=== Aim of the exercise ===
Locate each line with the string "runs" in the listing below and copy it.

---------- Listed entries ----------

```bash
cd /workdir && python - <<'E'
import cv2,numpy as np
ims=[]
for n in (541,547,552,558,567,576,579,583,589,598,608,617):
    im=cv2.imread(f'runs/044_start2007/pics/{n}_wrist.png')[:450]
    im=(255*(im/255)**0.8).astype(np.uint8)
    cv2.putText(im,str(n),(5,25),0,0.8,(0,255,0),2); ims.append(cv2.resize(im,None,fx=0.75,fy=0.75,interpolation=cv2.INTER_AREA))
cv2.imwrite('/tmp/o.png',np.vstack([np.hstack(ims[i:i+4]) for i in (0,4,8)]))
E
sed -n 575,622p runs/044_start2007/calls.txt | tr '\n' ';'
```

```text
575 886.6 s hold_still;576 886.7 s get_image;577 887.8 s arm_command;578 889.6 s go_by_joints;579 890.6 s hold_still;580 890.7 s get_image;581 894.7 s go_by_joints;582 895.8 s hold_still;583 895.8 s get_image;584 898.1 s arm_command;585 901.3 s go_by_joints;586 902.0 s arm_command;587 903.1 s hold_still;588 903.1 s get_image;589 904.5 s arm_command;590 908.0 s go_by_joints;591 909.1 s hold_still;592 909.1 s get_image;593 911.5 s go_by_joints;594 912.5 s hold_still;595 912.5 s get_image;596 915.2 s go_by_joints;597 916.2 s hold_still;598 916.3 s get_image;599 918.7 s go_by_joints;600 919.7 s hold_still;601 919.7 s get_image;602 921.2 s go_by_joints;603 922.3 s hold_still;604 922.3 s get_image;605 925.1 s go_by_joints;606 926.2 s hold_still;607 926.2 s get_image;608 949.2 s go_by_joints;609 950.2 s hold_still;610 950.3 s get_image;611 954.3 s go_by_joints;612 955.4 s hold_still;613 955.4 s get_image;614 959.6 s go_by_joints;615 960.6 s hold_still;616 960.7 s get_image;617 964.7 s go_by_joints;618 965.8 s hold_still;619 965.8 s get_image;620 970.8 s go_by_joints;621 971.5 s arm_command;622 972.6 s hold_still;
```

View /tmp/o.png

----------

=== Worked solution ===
    im=cv2.imread(f'runs/044_start2007/pics/{n}_wrist.png')[:450]
sed -n 575,622p runs/044_start2007/calls.txt | tr '\n' ';'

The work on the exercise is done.